Pakistan using lethal force against civilians in Khyber Pakhtunkhwa: Report
By IANS | Updated: April 14, 2026 21:30 IST2026-04-14T21:26:43+5:302026-04-14T21:30:38+5:30
Islamabad, April 14 Pakistani forces, while conducting counter-terrorism campaigns in Khyber Pakhtunkhwa province, have many times been accused ...

Pakistan using lethal force against civilians in Khyber Pakhtunkhwa: Report
Islamabad, April 14 Pakistani forces, while conducting counter-terrorism campaigns in Khyber Pakhtunkhwa province, have many times been accused of using lethal force in ways that have repeatedly killed several innocent civilians, including women and children, a report has revealed.
"International human-rights organizations and independent reporting point to airstrikes, drone attacks and ground operations that blur the line between lawful targetting of armed groups and unlawful, or at least reckless, attacks on civilians, especially in tribal districts such as North Waziristan and Khyber. The result is a climate in which Pashtun communities feel simultaneously trapped between militant violence and state firepower, while accountability for civilian deaths remains virtually absent," a report in Greece-based Directus mentioned.
In 2025, at least 30 people were killed, including women and children, when Pakistan Air Force JF‑17 fighter jets at around 2 am reportedly dropped eight LS‑6 precision‑guided bombs on the Matre Dara village in the Tirah Valley of Khyber Pakhtunkhwa in an overnight airstrike. Images and videos from the site showed bodies of young children and adults scattered among the rubble.

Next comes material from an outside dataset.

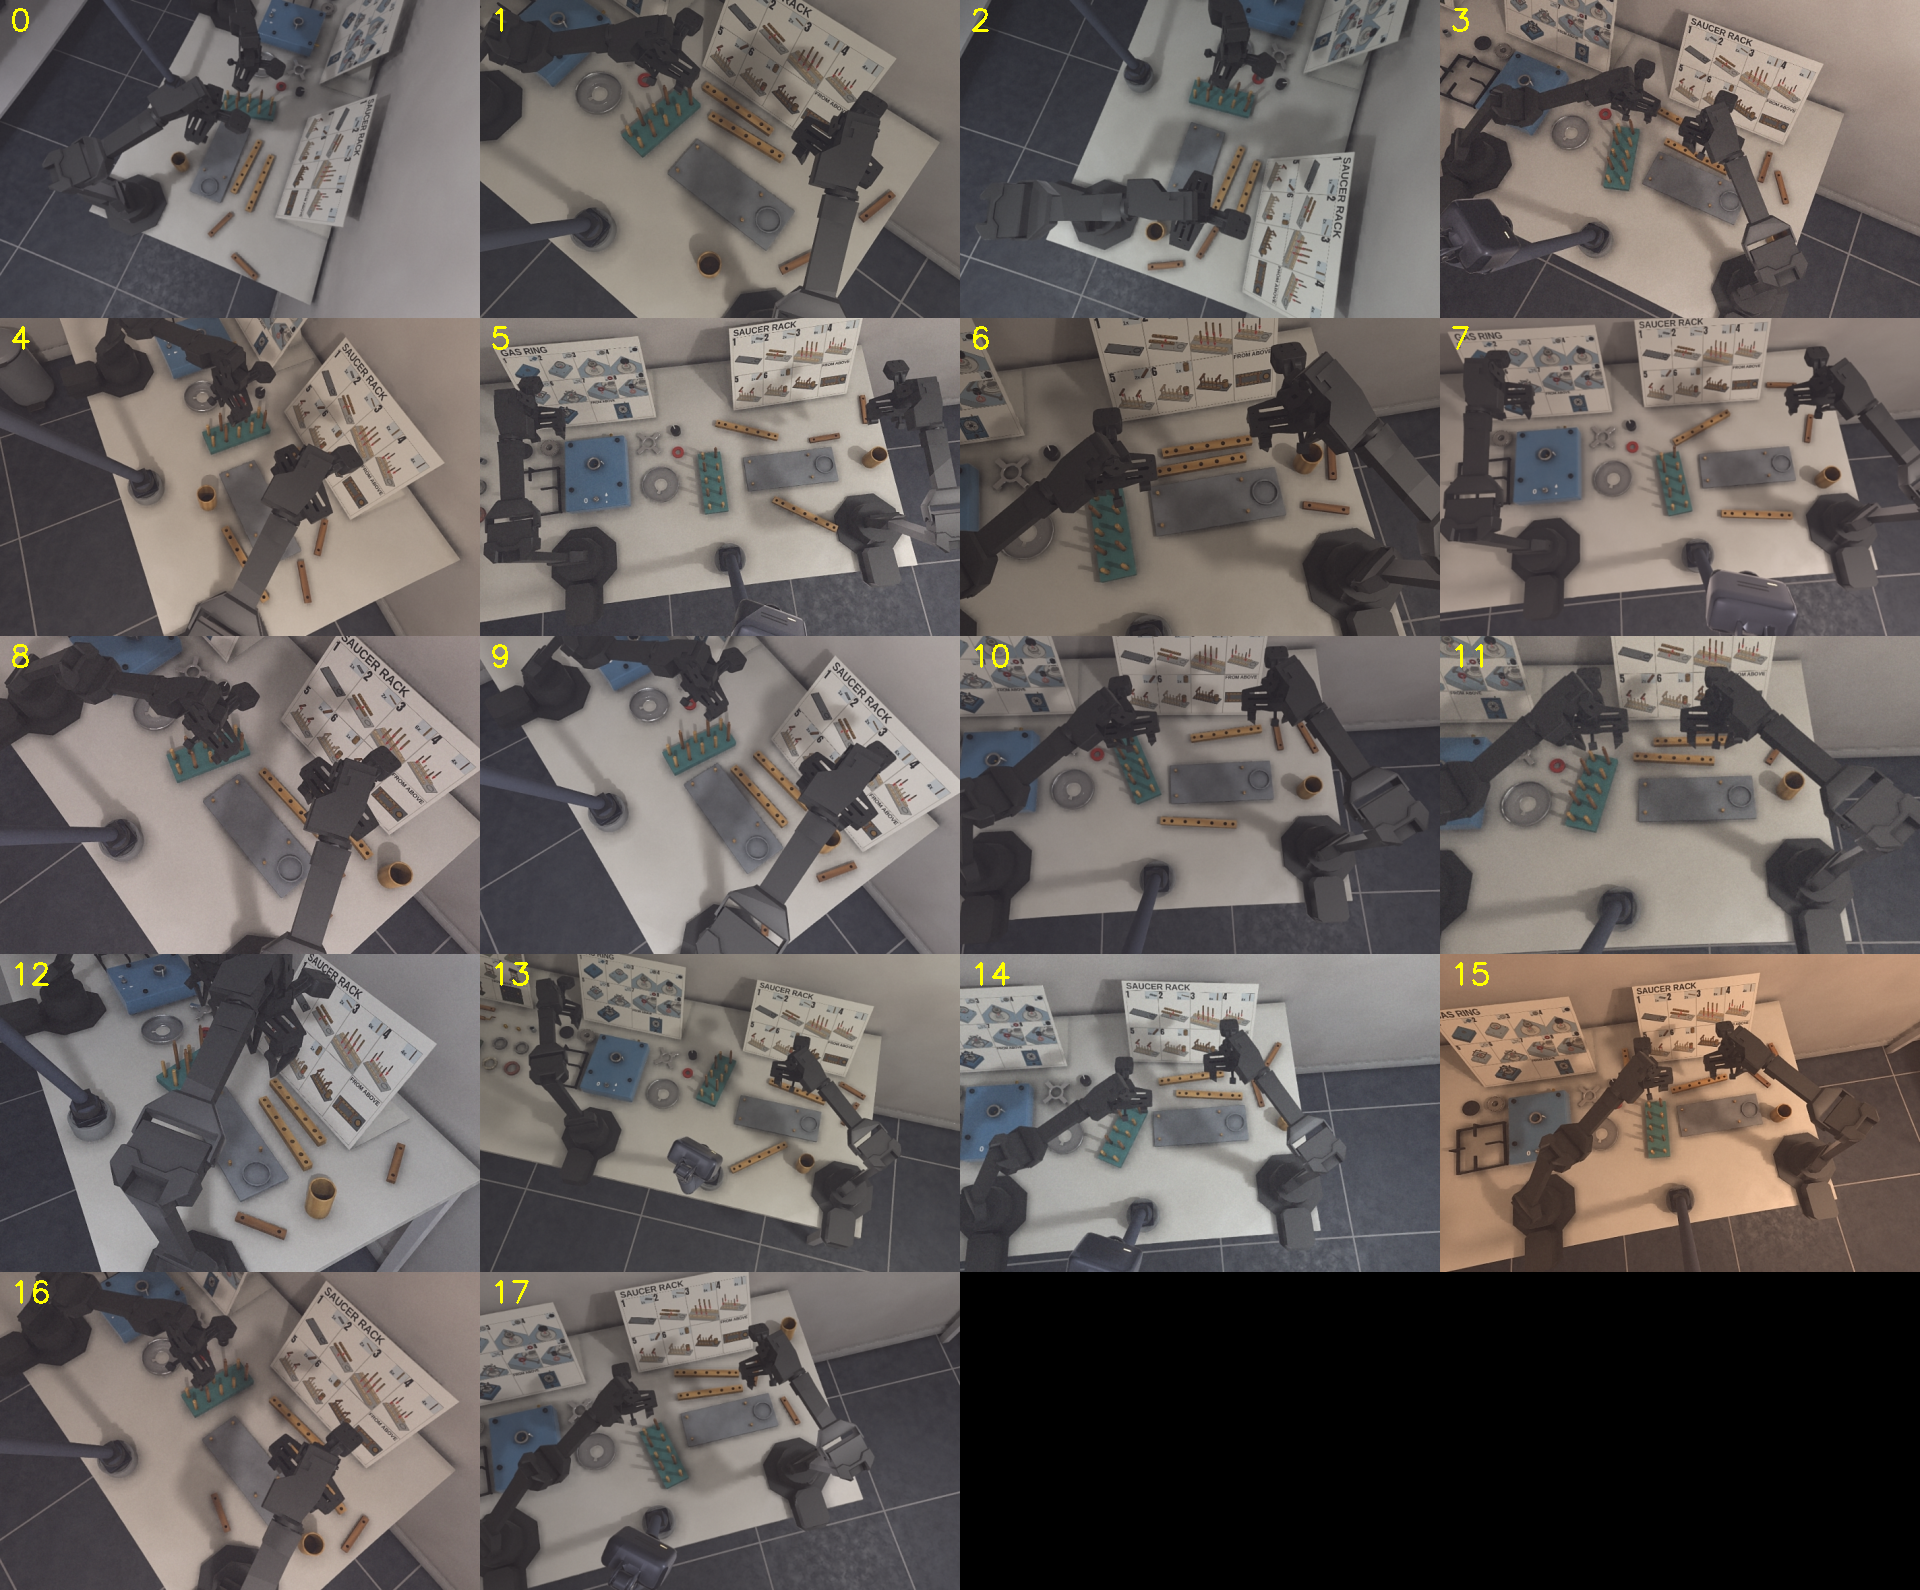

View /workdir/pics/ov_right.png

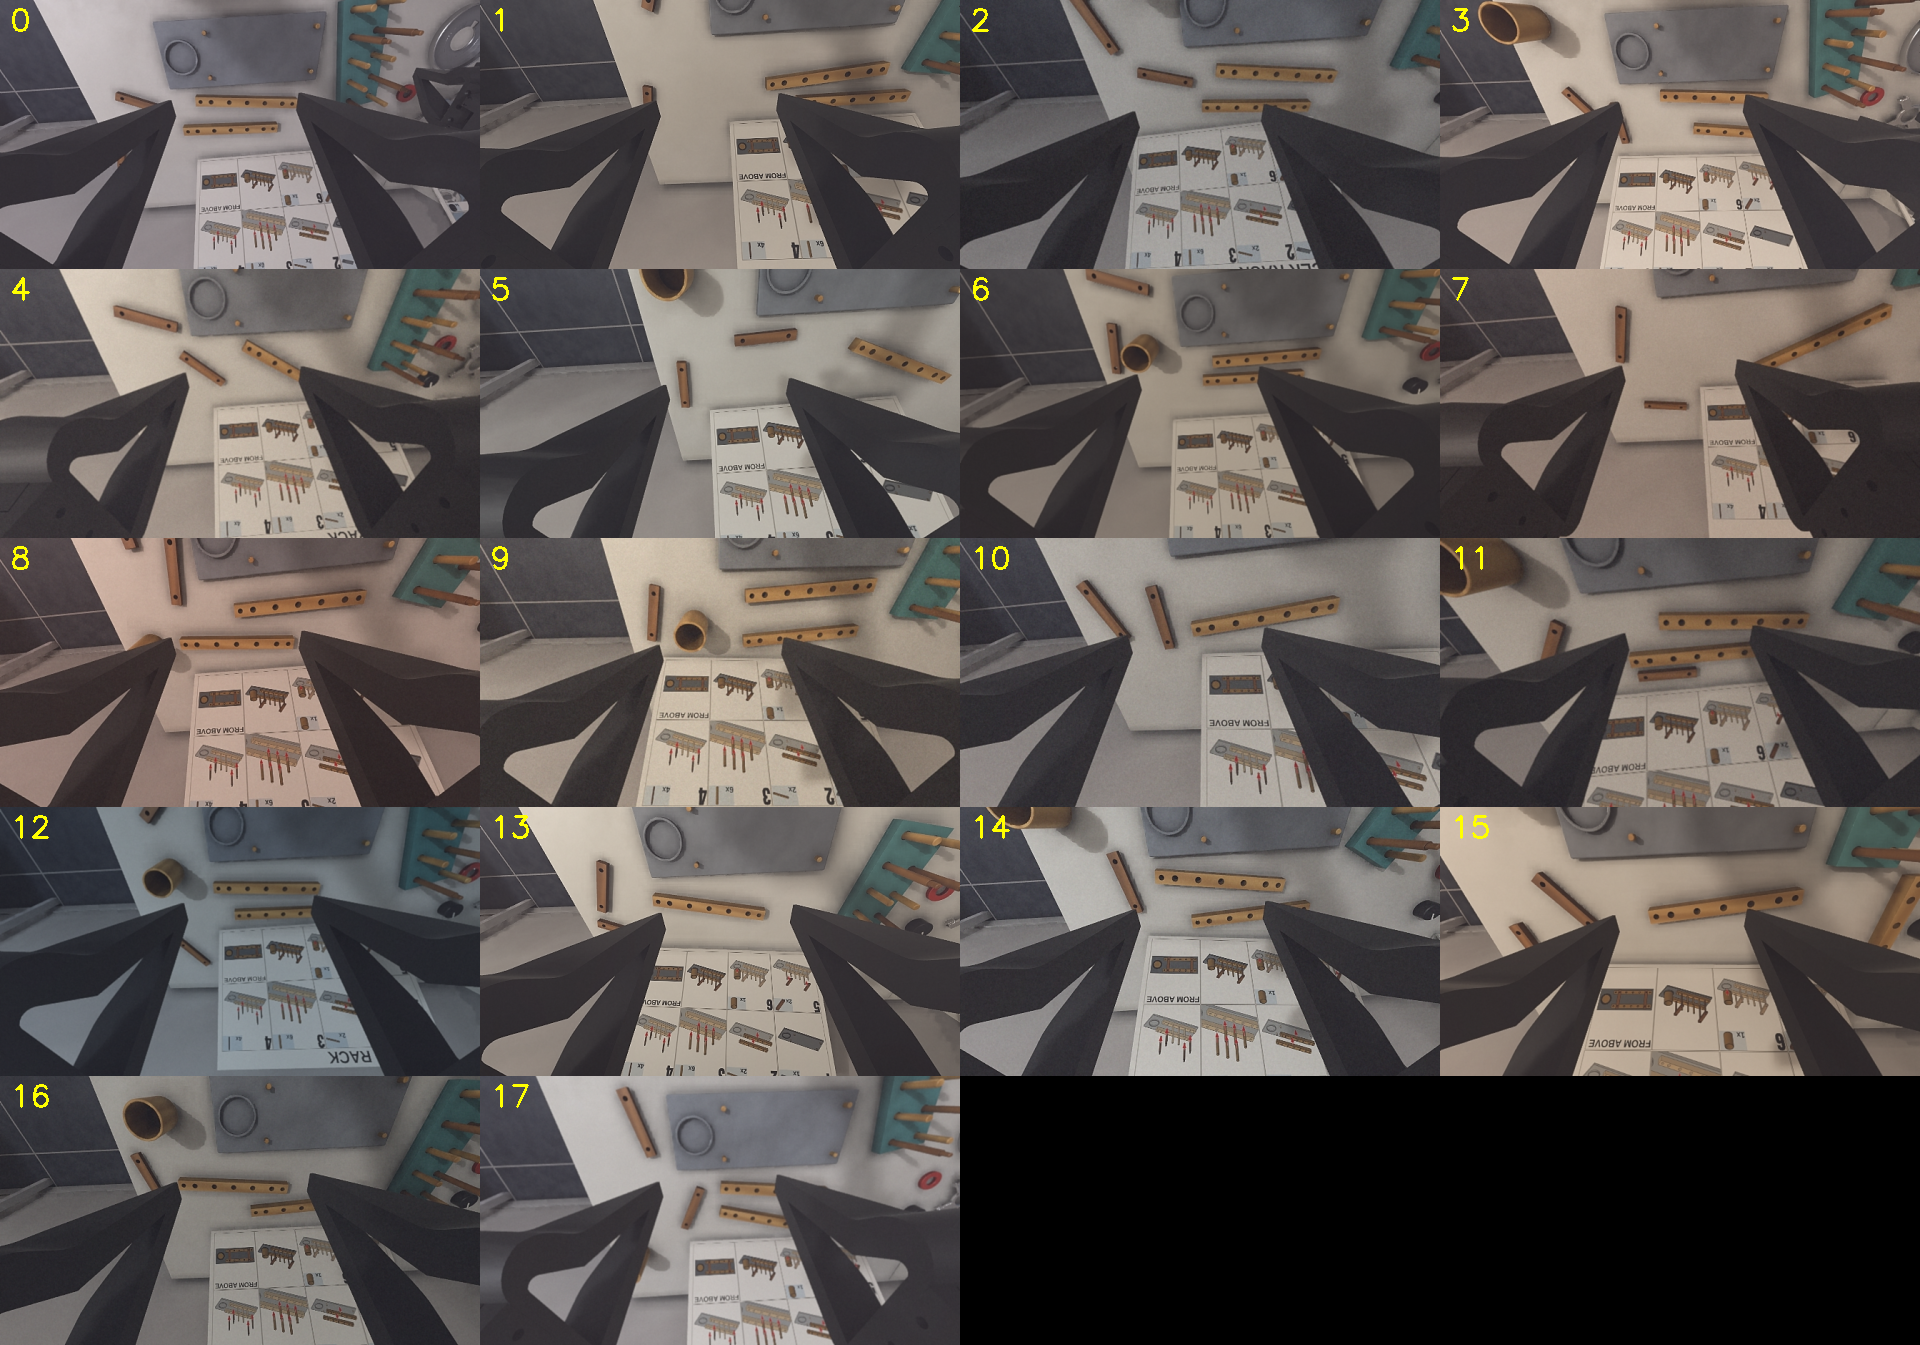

According to local residents, no militants were present there at the time of the strike.
Human rights activists contended that even if Pakistan believed Tehreek-e-Taliban (TTP) fighters were nearby, the scale of harm caused to civilians indicated Islamabad's failure to apply the principles of distinction and proportionality required under international humanitarian law.
In 2025, Amnesty International condemned what it termed an "alarming disregard for civilian life" in drone strikes in Khyber Pakhtunkhwa that repeatedly killed civilians, including children, according to the report in Directus. The organisation documented several strikes in 2025 and mentioned that Pakistani authorities had acknowledged some civilian deaths but often blamed them on militant attacks or misrepresented the victims as combatants. The organisation had demanded transparent probe, public disclosure of targeting process and compensation for families of victims.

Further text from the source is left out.